Forum des lecteurs d'Iwacu

4 réactions
  1. Jean Pierre Hakizimana

    @Jereve,

    Tout ce que vous dites est correct. La question est « Qu’est ce qui a changé alors cette fois ci? La corruption et l’hyperinflation. Avec ceci, le pays en question commence a connaitre ce que l’on appelle  » Brain drain » (la perte de ses meilleurs employés). N’oubliez pas qu’ils sont recherchés partout au monde et que cela prend du temps pour un pays d’en former. Prenez par exemple les deux taux d’échanges FBU/USD, qui achète /vent le USD a quel taux? A combien les proches du president s’approvisionnent en USD? Comme les actionnaires de la Brarudi n’arrive pas a faire des projections budgetaires car on ne sais pas quel taux a utiliser, donc les actionnaires commence a des-investir dans un tel pays.

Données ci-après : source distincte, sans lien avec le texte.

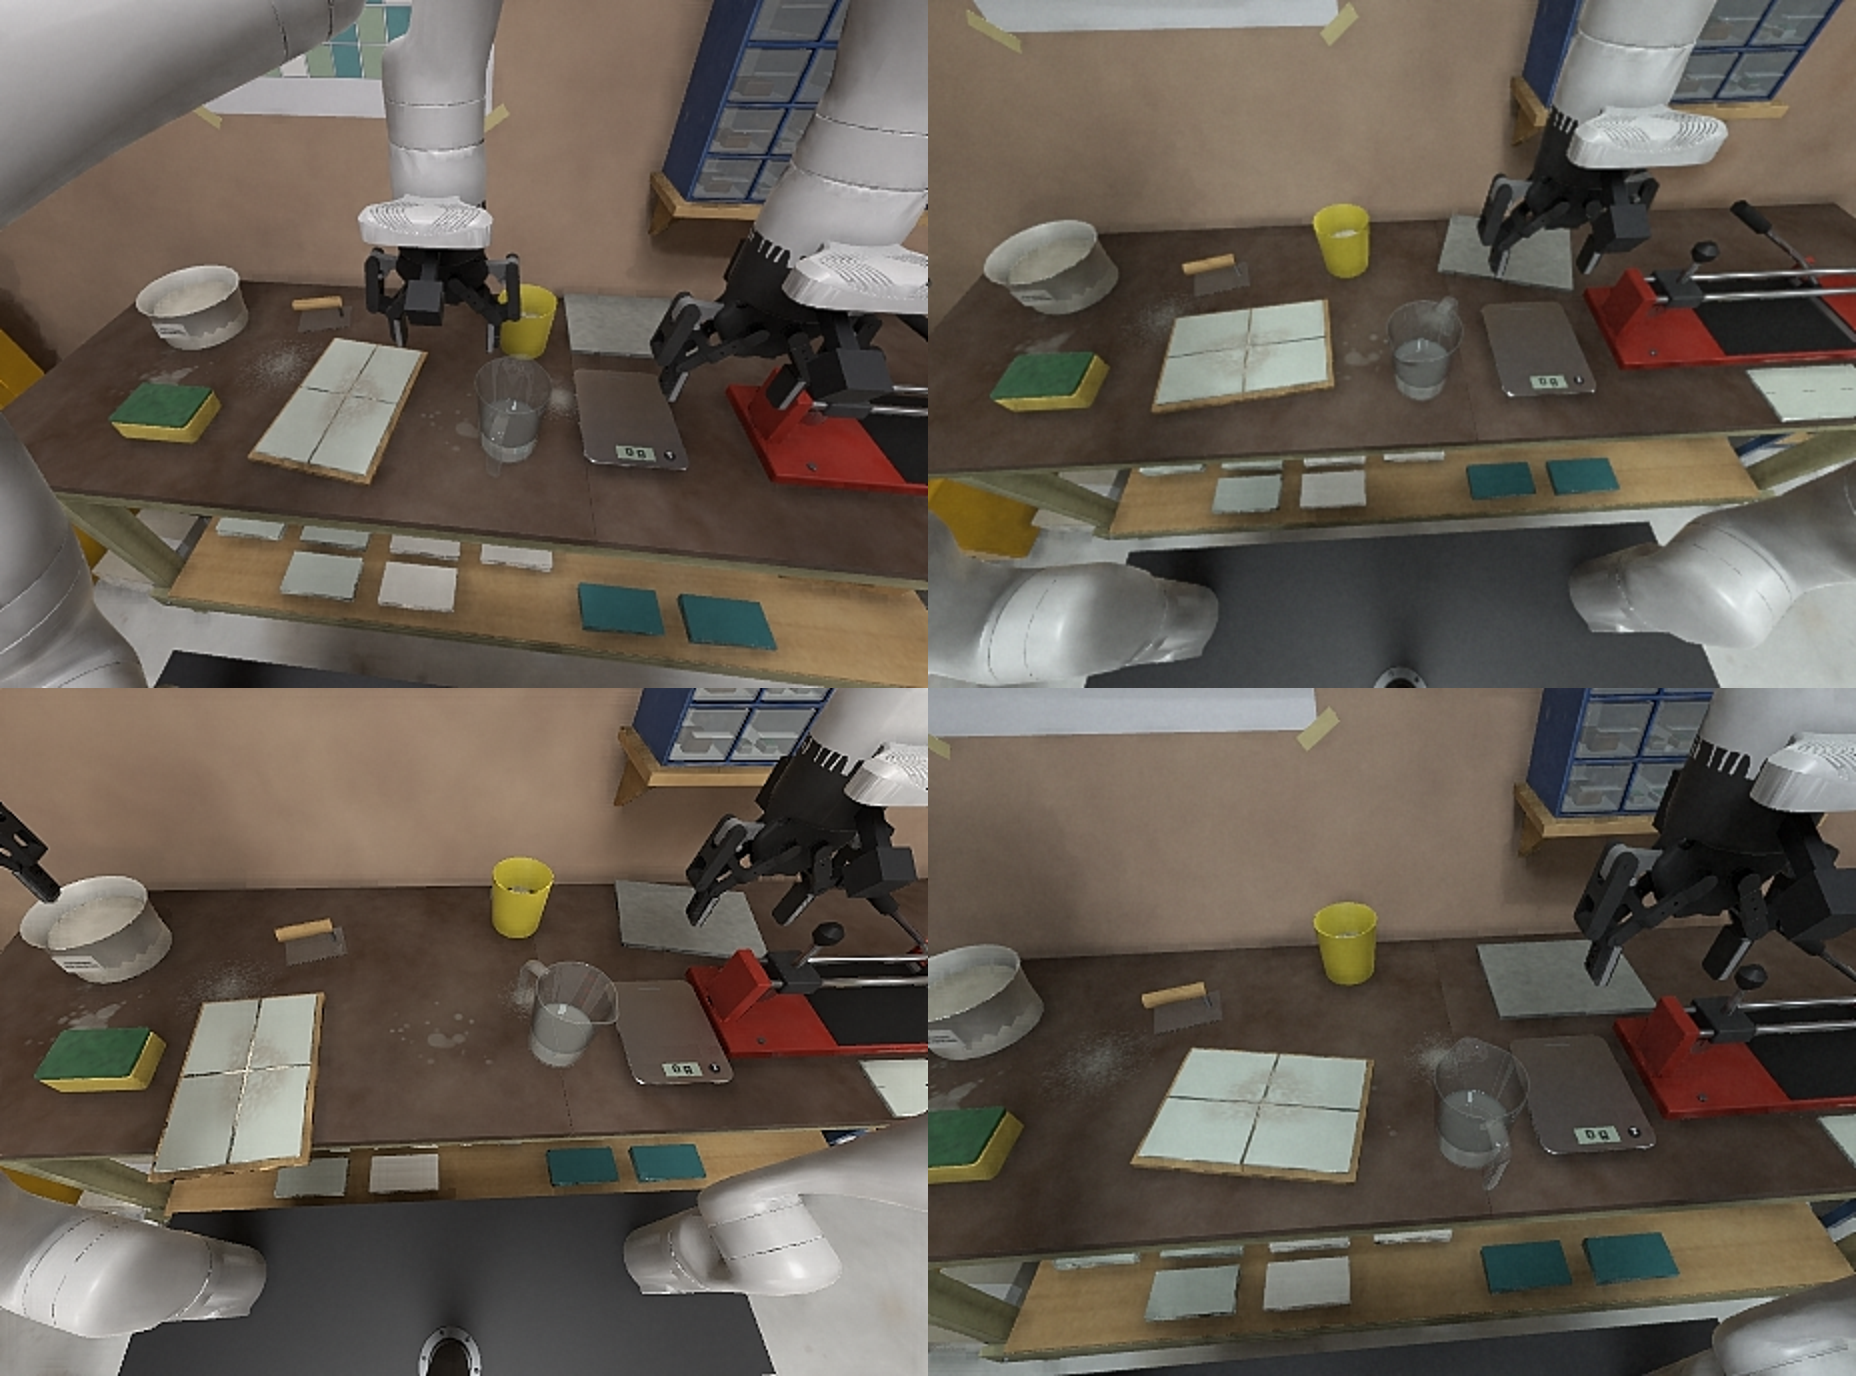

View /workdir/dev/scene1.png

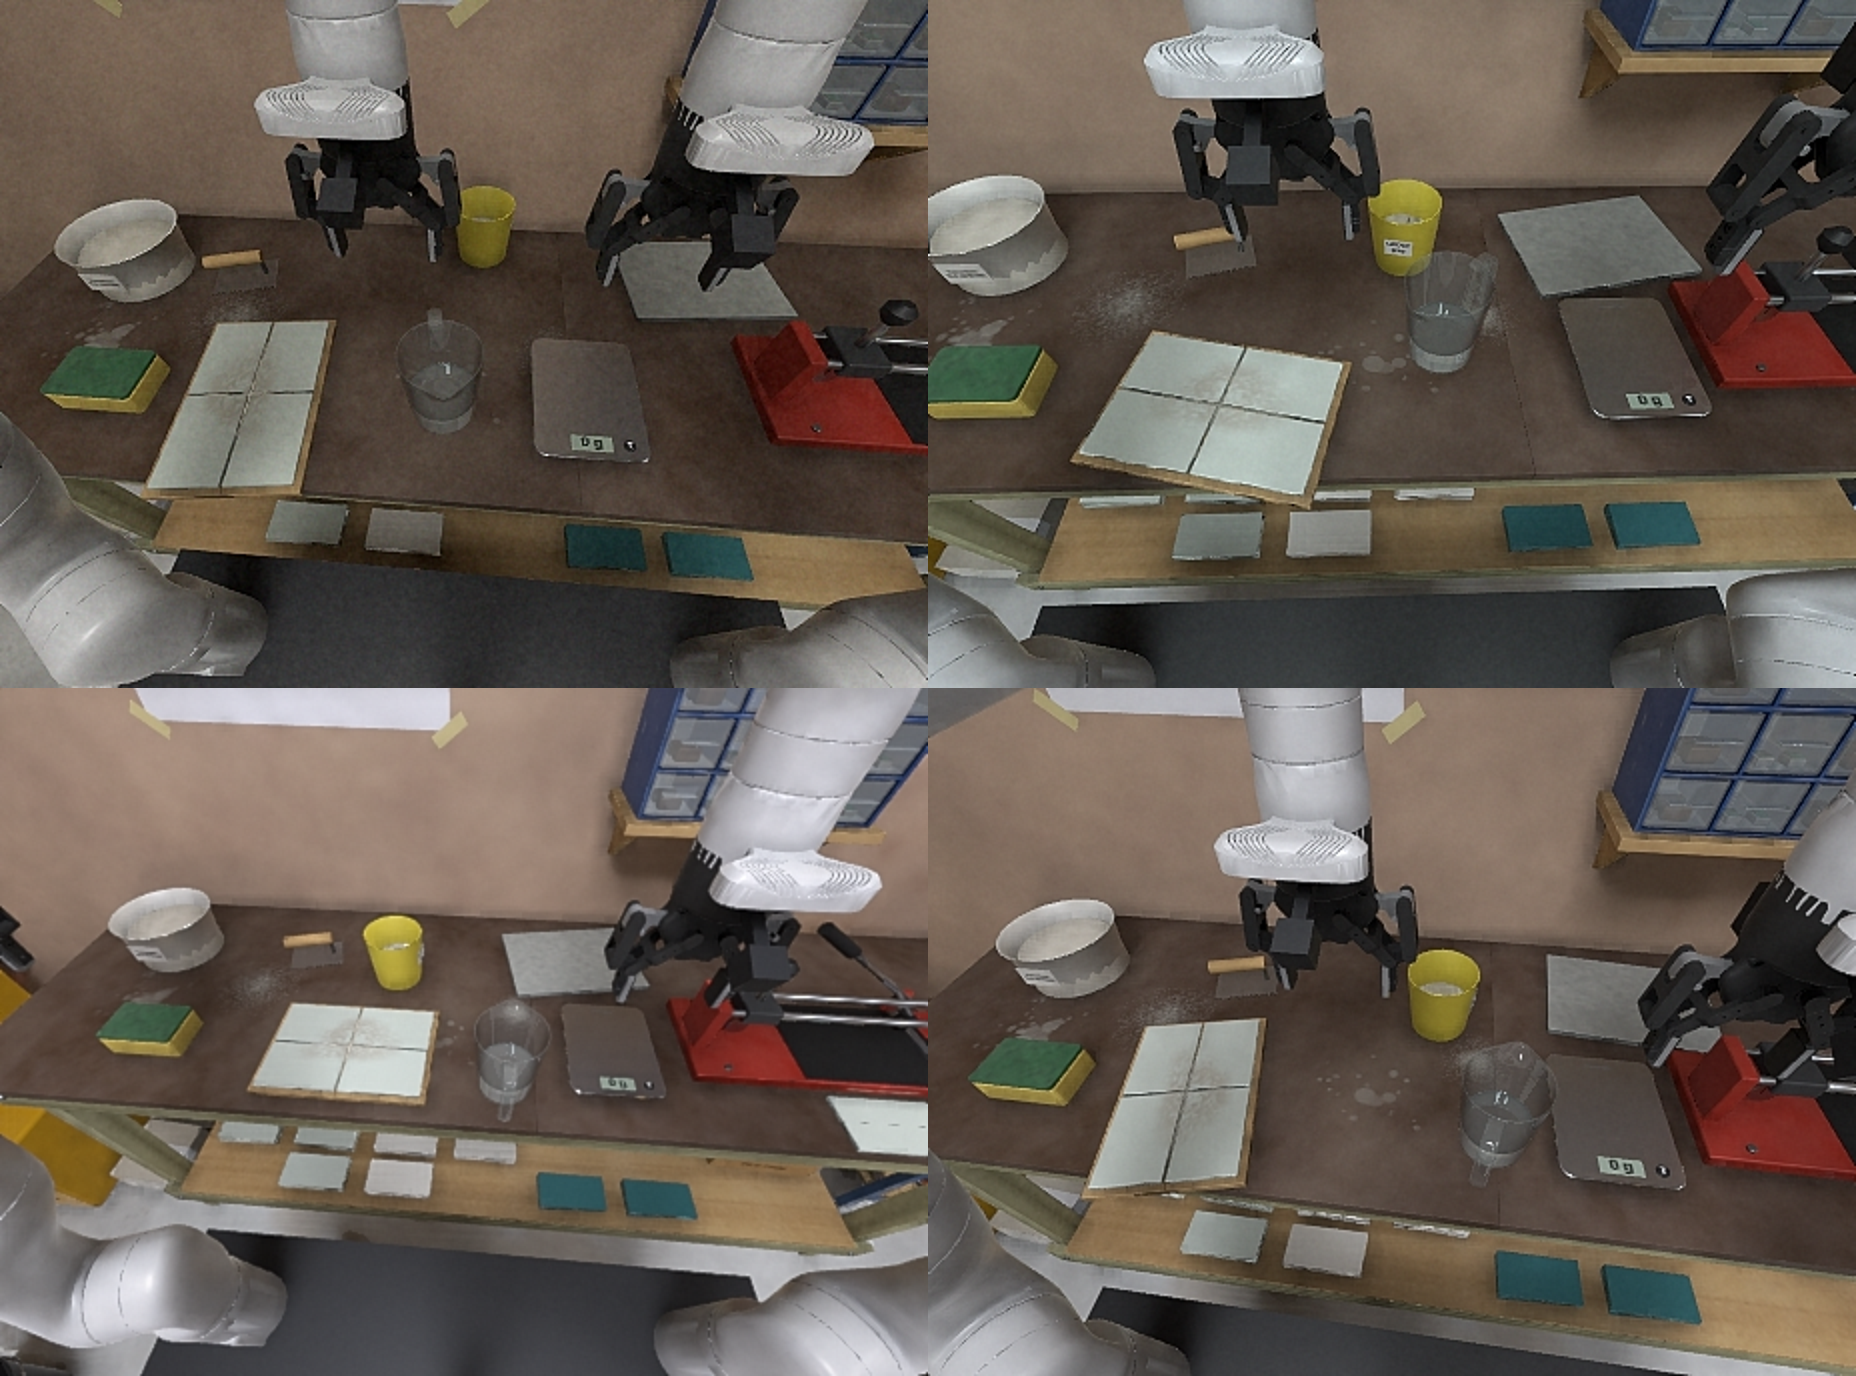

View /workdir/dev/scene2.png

    La corruption et l’hyper inflation deviennent un cancer sociétal! Petit a petit, les organes vitaux cèdent

  2. Karabadogomba Melchior

    La conséquence directe: les gens,surtout les jeunes, se rabattent sur les boissons très alcoolisées comme kick, « kanyanga », sopar…. On hypothèque l’avenir du pays.

  3. jereve

    La Brarudi est réputée être une industrie d’une solidité à toute épreuve et ceci depuis l’indépendance jusqu’à nos jours. Elle a résisté à toutes les crises imaginables et inimaginables que le Burundi a traversé. Le plus étonnant est qu’alors que nombreux burundais se plaignaient de la l’appauvrissement généralisé et la détériorations de leurs conditions de vie, jamais ils n’ont cessé de prendre de temps en temps leur bière. Ce qui est en soi une garantie que cette industrie allait encore tenir pour longtemps.
    Si la brasserie vacille, quelle autre entreprise pourrait rester debout? Il y a à craindre l’effet domino ou simplement le point de rupture.

  4. hakizimana jean capistran

    c’est grave pour la brarudi de nous priver la sainte mousse qui, souvent le soir autours d’une table ronde, nous fait oublier les offenses de la journee!